Animating Health Changes with TweenService
Snapping the health bar instantly to the new value feels jarring and makes it hard to read how much damage was taken. Use TweenService to animate the fill bar's width over 0.3 seconds with EasingStyle.Quad and EasingDirection.Out. For extra polish, add a "damage trail" bar — a second fill frame in a lighter or redder color that sits behind the main fill. When damage is taken, the main fill tweens to the new value immediately (0.3 seconds), while the trail bar waits 0.4 seconds and then tweens to match over 0.5 seconds. This creates the effect seen in games like Dark Souls and Elden Ring where you can see exactly how much damage was just dealt. For healing, reverse the visual — the main fill tweens up, and you can add a brief green flash on the bar.
- Main fill: TweenService with 0.3s Quad EasingOut to new health percentage
- Damage trail: delayed 0.4s, then tweens to match over 0.5s in a lighter/red color
- Healing: tween fill up with a brief green flash overlay
- Cancel any active tweens before starting new ones to prevent visual conflicts
Boss Health Bars
Boss health bars deserve special treatment. Place them at the top or bottom center of the screen, spanning 60-80% of the screen width. Use a ScreenGui with a high DisplayOrder so it renders above other UI. Include the boss name in a TextLabel centered above the bar. Add phase markers as thin white lines on the bar at the phase transition thresholds (e.g., at 60% and 30%). When a phase transition occurs, flash the health bar briefly and update the bar's color or gradient to signal the new phase. Some games add a segmented style where the health bar has visible notches every 10% to help players gauge remaining health. For multi-phase bosses, consider showing a small icon or number below the bar indicating the current phase. Hide the boss bar when the player is out of combat or the boss enters a cinematic transition state.
Floating Damage Numbers
Damage numbers provide instant feedback on every hit. When damage is dealt, create a BillboardGui at the victim's position with a TextLabel showing the damage value. Tween the BillboardGui's StudsOffset upward by 3-4 studs over 0.8 seconds while fading the TextLabel's TextTransparency from 0 to 1. Destroy the BillboardGui after the tween completes. Color-code the numbers: white for normal damage, yellow for critical hits (larger font size too), green for healing, gray for blocked/reduced damage.

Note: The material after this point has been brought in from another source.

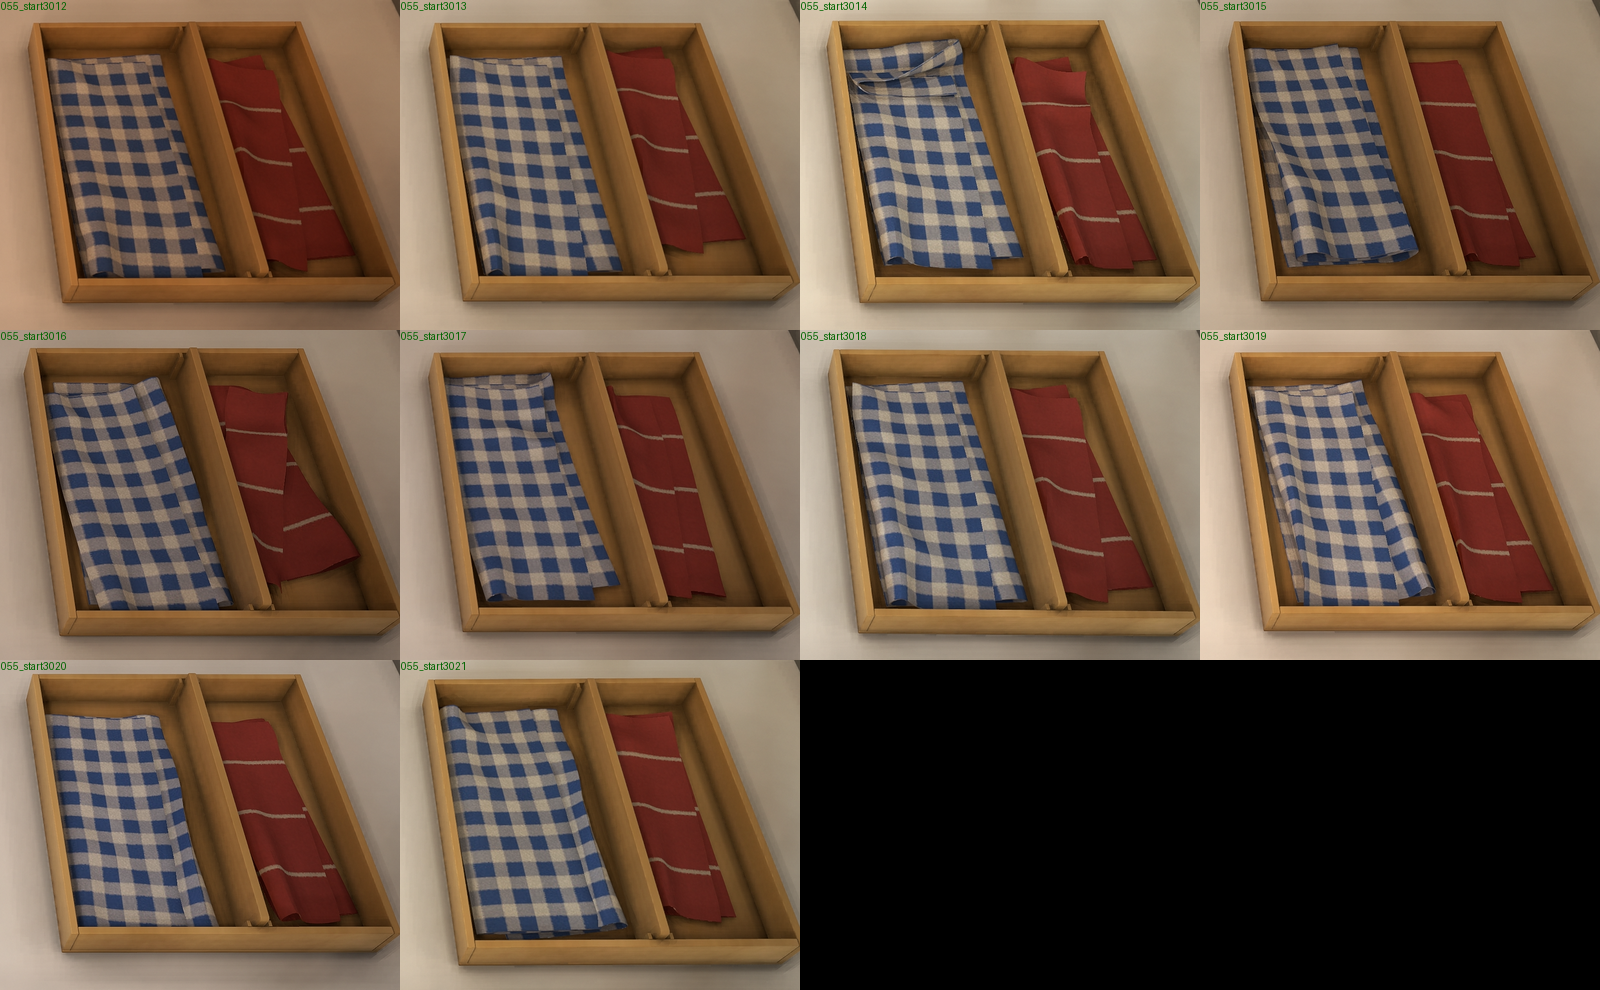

For critical hits, add a brief scale-up animation (start at 150% size and tween down to 100%) for visual emphasis. Pool and reuse BillboardGui objects if you have many enemies taking rapid damage to avoid creating hundreds of instances per second. Keep the font bold and the text outline thick for readability against any background.
Responsive Design for All Devices
Roblox runs on phones, tablets, desktops, and consoles — your health bars must work on all of them. Use Scale values (not Offset) for positioning and sizing so the UI scales with screen resolution. Set UISizeConstraint with MinSize to ensure the bar never shrinks below a readable size on small phone screens. Use UIAspectRatioConstraint on the bar container to maintain proportions across aspect ratios. Test on mobile by using Studio's Device Emulator (View tab > Device). The HUD health bar should never overlap with Roblox's core UI (chat, leaderboard, backpack) — account for the safe zone insets on mobile where system UI overlaps. Keep overhead BillboardGui bars simple (no text, just the fill bar) at a size that is visible but not overwhelming when multiple enemies are on screen.